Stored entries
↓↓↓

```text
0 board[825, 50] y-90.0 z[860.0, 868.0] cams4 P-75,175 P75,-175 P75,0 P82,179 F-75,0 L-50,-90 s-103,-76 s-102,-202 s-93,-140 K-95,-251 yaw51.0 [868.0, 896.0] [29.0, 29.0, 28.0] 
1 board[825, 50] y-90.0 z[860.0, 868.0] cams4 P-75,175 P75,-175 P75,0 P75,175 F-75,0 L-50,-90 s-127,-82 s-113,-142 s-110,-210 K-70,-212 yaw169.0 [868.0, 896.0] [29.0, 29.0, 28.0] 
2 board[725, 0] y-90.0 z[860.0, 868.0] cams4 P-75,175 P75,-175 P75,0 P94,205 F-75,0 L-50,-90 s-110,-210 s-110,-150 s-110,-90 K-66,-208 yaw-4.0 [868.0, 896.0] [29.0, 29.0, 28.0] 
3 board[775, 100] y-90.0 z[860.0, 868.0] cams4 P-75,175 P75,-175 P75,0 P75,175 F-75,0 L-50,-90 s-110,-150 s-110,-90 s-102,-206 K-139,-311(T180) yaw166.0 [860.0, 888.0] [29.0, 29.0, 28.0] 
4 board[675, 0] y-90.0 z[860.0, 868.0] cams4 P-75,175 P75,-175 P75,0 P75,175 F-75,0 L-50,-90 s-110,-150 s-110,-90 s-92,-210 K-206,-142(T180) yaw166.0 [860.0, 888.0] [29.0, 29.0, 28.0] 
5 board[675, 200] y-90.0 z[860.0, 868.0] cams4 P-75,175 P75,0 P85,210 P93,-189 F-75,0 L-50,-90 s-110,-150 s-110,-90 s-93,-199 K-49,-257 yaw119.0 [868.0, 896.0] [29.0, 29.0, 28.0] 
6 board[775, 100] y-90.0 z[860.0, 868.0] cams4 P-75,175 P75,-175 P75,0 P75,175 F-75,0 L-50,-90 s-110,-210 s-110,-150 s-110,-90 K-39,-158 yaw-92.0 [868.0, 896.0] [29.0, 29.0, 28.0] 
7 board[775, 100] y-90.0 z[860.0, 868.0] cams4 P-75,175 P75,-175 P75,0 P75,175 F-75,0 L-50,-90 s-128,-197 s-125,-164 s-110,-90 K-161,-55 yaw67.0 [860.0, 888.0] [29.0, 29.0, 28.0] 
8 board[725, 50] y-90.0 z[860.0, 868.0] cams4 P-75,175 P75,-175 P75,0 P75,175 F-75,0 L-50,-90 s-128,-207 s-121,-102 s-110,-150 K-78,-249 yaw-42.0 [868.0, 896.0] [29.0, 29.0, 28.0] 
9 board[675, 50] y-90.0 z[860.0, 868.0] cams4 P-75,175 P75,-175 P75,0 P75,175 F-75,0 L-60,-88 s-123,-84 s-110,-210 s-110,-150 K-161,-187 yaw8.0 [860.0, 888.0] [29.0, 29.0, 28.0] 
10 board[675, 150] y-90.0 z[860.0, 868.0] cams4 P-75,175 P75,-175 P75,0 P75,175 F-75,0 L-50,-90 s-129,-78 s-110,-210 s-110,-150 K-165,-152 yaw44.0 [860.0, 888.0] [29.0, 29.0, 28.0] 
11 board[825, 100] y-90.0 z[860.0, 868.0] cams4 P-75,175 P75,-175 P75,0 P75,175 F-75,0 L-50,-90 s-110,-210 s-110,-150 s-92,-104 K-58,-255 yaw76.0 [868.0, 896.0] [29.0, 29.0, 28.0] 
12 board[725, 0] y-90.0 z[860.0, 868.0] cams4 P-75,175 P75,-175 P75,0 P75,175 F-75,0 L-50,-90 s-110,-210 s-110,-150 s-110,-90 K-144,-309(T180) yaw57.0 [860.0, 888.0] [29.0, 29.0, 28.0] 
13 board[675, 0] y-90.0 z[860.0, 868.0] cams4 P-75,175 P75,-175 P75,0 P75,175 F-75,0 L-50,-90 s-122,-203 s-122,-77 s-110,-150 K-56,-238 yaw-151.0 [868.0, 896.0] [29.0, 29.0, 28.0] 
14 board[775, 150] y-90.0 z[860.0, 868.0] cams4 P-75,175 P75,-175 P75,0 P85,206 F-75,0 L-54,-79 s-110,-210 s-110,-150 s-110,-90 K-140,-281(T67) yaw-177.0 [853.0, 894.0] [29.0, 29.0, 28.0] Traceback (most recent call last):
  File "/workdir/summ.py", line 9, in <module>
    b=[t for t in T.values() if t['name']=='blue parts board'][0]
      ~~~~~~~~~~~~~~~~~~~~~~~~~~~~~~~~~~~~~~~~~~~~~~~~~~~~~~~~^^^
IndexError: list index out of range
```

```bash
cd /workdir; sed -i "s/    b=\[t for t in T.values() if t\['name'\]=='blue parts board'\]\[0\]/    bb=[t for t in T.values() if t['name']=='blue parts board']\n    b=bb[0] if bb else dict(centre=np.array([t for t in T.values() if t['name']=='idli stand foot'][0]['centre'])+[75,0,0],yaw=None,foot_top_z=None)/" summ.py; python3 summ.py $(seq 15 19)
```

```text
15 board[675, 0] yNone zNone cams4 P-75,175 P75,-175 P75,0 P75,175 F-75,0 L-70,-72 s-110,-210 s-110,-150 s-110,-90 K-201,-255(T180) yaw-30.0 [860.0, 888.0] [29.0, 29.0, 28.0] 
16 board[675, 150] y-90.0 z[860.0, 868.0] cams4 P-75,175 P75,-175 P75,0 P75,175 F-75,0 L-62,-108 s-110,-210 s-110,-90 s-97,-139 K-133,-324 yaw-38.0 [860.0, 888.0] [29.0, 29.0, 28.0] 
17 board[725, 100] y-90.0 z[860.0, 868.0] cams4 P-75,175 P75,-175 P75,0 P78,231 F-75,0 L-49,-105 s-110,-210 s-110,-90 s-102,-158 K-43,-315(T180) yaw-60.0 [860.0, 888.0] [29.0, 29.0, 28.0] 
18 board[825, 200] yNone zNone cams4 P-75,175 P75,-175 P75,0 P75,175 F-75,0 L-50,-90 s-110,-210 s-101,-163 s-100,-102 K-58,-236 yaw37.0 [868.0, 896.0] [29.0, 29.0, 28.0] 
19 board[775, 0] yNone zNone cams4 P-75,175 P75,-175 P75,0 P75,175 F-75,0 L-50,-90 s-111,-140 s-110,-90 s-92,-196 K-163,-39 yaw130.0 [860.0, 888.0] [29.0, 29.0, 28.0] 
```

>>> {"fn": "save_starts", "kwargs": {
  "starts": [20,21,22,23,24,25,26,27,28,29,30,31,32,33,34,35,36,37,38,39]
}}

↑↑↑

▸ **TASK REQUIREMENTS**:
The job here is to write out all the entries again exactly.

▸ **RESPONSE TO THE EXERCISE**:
```text
0 board[825, 50] y-90.0 z[860.0, 868.0] cams4 P-75,175 P75,-175 P75,0 P82,179 F-75,0 L-50,-90 s-103,-76 s-102,-202 s-93,-140 K-95,-251 yaw51.0 [868.0, 896.0] [29.0, 29.0, 28.0] 
1 board[825, 50] y-90.0 z[860.0, 868.0] cams4 P-75,175 P75,-175 P75,0 P75,175 F-75,0 L-50,-90 s-127,-82 s-113,-142 s-110,-210 K-70,-212 yaw169.0 [868.0, 896.0] [29.0, 29.0, 28.0] 
2 board[725, 0] y-90.0 z[860.0, 868.0] cams4 P-75,175 P75,-175 P75,0 P94,205 F-75,0 L-50,-90 s-110,-210 s-110,-150 s-110,-90 K-66,-208 yaw-4.0 [868.0, 896.0] [29.0, 29.0, 28.0] 
3 board[775, 100] y-90.0 z[860.0, 868.0] cams4 P-75,175 P75,-175 P75,0 P75,175 F-75,0 L-50,-90 s-110,-150 s-110,-90 s-102,-206 K-139,-311(T180) yaw166.0 [860.0, 888.0] [29.0, 29.0, 28.0] 
4 board[675, 0] y-90.0 z[860.0, 868.0] cams4 P-75,175 P75,-175 P75,0 P75,175 F-75,0 L-50,-90 s-110,-150 s-110,-90 s-92,-210 K-206,-142(T180) yaw166.0 [860.0, 888.0] [29.0, 29.0, 28.0] 
5 board[675, 200] y-90.0 z[860.0, 868.0] cams4 P-75,175 P75,0 P85,210 P93,-189 F-75,0 L-50,-90 s-110,-150 s-110,-90 s-93,-199 K-49,-257 yaw119.0 [868.0, 896.0] [29.0, 29.0, 28.0] 
6 board[775, 100] y-90.0 z[860.0, 868.0] cams4 P-75,175 P75,-175 P75,0 P75,175 F-75,0 L-50,-90 s-110,-210 s-110,-150 s-110,-90 K-39,-158 yaw-92.0 [868.0, 896.0] [29.0, 29.0, 28.0] 
7 board[775, 100] y-90.0 z[860.0, 868.0] cams4 P-75,175 P75,-175 P75,0 P75,175 F-75,0 L-50,-90 s-128,-197 s-125,-164 s-110,-90 K-161,-55 yaw67.0 [860.0, 888.0] [29.0, 29.0, 28.0] 
8 board[725, 50] y-90.0 z[860.0, 868.0] cams4 P-75,175 P75,-175 P75,0 P75,175 F-75,0 L-50,-90 s-128,-207 s-121,-102 s-110,-150 K-78,-249 yaw-42.0 [868.0, 896.0] [29.0, 29.0, 28.0] 
9 board[675, 50] y-90.0 z[860.0, 868.0] cams4 P-75,175 P75,-175 P75,0 P75,175 F-75,0 L-60,-88 s-123,-84 s-110,-210 s-110,-150 K-161,-187 yaw8.0 [860.0, 888.0] [29.0, 29.0, 28.0] 
10 board[675, 150] y-90.0 z[860.0, 868.0] cams4 P-75,175 P75,-175 P75,0 P75,175 F-75,0 L-50,-90 s-129,-78 s-110,-210 s-110,-150 K-165,-152 yaw44.0 [860.0, 888.0] [29.0, 29.0, 28.0] 
11 board[825, 100] y-90.0 z[860.0, 868.0] cams4 P-75,175 P75,-175 P75,0 P75,175 F-75,0 L-50,-90 s-110,-210 s-110,-150 s-92,-104 K-58,-255 yaw76.0 [868.0, 896.0] [29.0, 29.0, 28.0] 
12 board[725, 0] y-90.0 z[860.0, 868.0] cams4 P-75,175 P75,-175 P75,0 P75,175 F-75,0 L-50,-90 s-110,-210 s-110,-150 s-110,-90 K-144,-309(T180) yaw57.0 [860.0, 888.0] [29.0, 29.0, 28.0] 
13 board[675, 0] y-90.0 z[860.0, 868.0] cams4 P-75,175 P75,-175 P75,0 P75,175 F-75,0 L-50,-90 s-122,-203 s-122,-77 s-110,-150 K-56,-238 yaw-151.0 [868.0, 896.0] [29.0, 29.0, 28.0] 
14 board[775, 150] y-90.0 z[860.0, 868.0] cams4 P-75,175 P75,-175 P75,0 P85,206 F-75,0 L-54,-79 s-110,-210 s-110,-150 s-110,-90 K-140,-281(T67) yaw-177.0 [853.0, 894.0] [29.0, 29.0, 28.0] Traceback (most recent call last):
  File "/workdir/summ.py", line 9, in <module>
    b=[t for t in T.values() if t['name']=='blue parts board'][0]
      ~~~~~~~~~~~~~~~~~~~~~~~~~~~~~~~~~~~~~~~~~~~~~~~~~~~~~~~~^^^
IndexError: list index out of range
```

```bash
cd /workdir; sed -i "s/    b=\[t for t in T.values() if t\['name'\]=='blue parts board'\]\[0\]/    bb=[t for t in T.values() if t['name']=='blue parts board']\n    b=bb[0] if bb else dict(centre=np.array([t for t in T.values() if t['name']=='idli stand foot'][0]['centre'])+[75,0,0],yaw=None,foot_top_z=None)/" summ.py; python3 summ.py $(seq 15 19)
```

```text
15 board[675, 0] yNone zNone cams4 P-75,175 P75,-175 P75,0 P75,175 F-75,0 L-70,-72 s-110,-210 s-110,-150 s-110,-90 K-201,-255(T180) yaw-30.0 [860.0, 888.0] [29.0, 29.0, 28.0] 
16 board[675, 150] y-90.0 z[860.0, 868.0] cams4 P-75,175 P75,-175 P75,0 P75,175 F-75,0 L-62,-108 s-110,-210 s-110,-90 s-97,-139 K-133,-324 yaw-38.0 [860.0, 888.0] [29.0, 29.0, 28.0] 
17 board[725, 100] y-90.0 z[860.0, 868.0] cams4 P-75,175 P75,-175 P75,0 P78,231 F-75,0 L-49,-105 s-110,-210 s-110,-90 s-102,-158 K-43,-315(T180) yaw-60.0 [860.0, 888.0] [29.0, 29.0, 28.0] 
18 board[825, 200] yNone zNone cams4 P-75,175 P75,-175 P75,0 P75,175 F-75,0 L-50,-90 s-110,-210 s-101,-163 s-100,-102 K-58,-236 yaw37.0 [868.0, 896.0] [29.0, 29.0, 28.0] 
19 board[775, 0] yNone zNone cams4 P-75,175 P75,-175 P75,0 P75,175 F-75,0 L-50,-90 s-111,-140 s-110,-90 s-92,-196 K-163,-39 yaw130.0 [860.0, 888.0] [29.0, 29.0, 28.0] 
```

>>> {"fn": "save_starts", "kwargs": {
  "starts": [20,21,22,23,24,25,26,27,28,29,30,31,32,33,34,35,36,37,38,39]
}}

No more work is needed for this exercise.